OperationWhich version is affected
FLASHBACK TABLE table_name TO BEFORE DROPMost recently dropped version
PURGE TABLE table_nameOldest version

Example: drop and restore tables

This example creates two tables, drops them, inspects the recycle bin, and then restores them.

1. Create tables and insert data

CREATE TABLE test1 (id int PRIMARY KEY, name text);
CREATE TABLE test2 (id int PRIMARY KEY, name text);

INSERT INTO test1 SELECT t, repeat('test1', 1024) FROM generate_series(1, 10000) AS t;
INSERT INTO test2 SELECT t, repeat('test2', 1024) FROM generate_series(1, 10000) AS t;

\dt

Expected output:

        List of relations
 Schema | Name  | Type  |  Owner
--------+-------+-------+----------
 public | test1 | table | postgres
 public | test2 | table | postgres
(2 rows)

2. Drop the tables and view the recycle bin

DROP TABLE test1;
DROP TABLE test2;

\dt

Expected output:

Did not find any relations.
SHOW RECYCLEBIN;

Expected output:

 table_catalog |         table_name          | table_type
---------------+-----------------------------+------------
 postgres      | public$test1$69461331094004 | BASE TABLE
 postgres      | public$test2$69461332967609 | BASE TABLE
(2 rows)

Both tables are in the recycle bin, identified by their internal names.

3. Restore the tables

-- Restore test1 with its original name
FLASHBACK TABLE test1 TO BEFORE DROP;

-- Restore test2 under a new name
FLASHBACK TABLE test2 TO BEFORE DROP RENAME TO test3;

\dt

Expected output:

        List of relations
 Schema | Name  | Type  |  Owner
--------+-------+-------+----------
 public | test1 | table | postgres
 public | test3 | table | postgres
(2 rows)
Note: test2 was restored as test3.

4. Verify the restored data

SELECT count(*) FROM test1;

Expected output:

 count
-------
 10000
(1 row)
SELECT count(*) FROM test3;

Expected output:

 count
-------
 10000
(1 row)

All 10,000 rows are intact in both tables.

Limitations

  • Partitioned tables and temporary tables: DROP TABLE on partitioned tables and temporary tables bypasses the recycle bin and permanently deletes the table. These tables cannot be restored with FLASHBACK TABLE.

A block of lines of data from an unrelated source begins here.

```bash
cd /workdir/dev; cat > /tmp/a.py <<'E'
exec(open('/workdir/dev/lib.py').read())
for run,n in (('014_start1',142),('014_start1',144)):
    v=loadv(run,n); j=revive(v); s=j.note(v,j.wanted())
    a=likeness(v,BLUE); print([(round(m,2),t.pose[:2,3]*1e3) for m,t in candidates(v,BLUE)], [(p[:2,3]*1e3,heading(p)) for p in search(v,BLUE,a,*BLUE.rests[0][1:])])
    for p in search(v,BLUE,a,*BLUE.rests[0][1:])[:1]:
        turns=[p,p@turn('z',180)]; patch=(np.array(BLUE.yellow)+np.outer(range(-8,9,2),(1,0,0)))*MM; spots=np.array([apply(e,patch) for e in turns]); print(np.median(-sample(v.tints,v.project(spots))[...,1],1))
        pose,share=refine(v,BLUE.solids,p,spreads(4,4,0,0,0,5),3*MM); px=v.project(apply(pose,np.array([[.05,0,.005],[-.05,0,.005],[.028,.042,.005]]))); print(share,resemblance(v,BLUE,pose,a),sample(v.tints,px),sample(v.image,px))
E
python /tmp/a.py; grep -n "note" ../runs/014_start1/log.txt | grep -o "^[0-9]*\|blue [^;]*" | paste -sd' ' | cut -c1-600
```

  • `sql_drop` event trigger: The sql_drop event trigger is not supported when drop flashback is enabled.

  • `recyclebin` mode name: Do not create a mode with the name recyclebin. Tables stored in that mode can be cleared by PURGE RECYCLEBIN.

  • Dependencies: Because dropped tables are not immediately deleted, attempts to remove their dependencies may fail while the tables remain in the recycle bin.

Usage notes

  • Enable drop flashback selectively for tables where accidental deletion would be costly to recover from. Leaving it on globally increases disk usage.

  • Tables in the recycle bin continue to occupy disk space. Clear the recycle bin periodically with PURGE RECYCLEBIN (requires polar_super_user) or remove individual entries with PURGE TABLE table_name.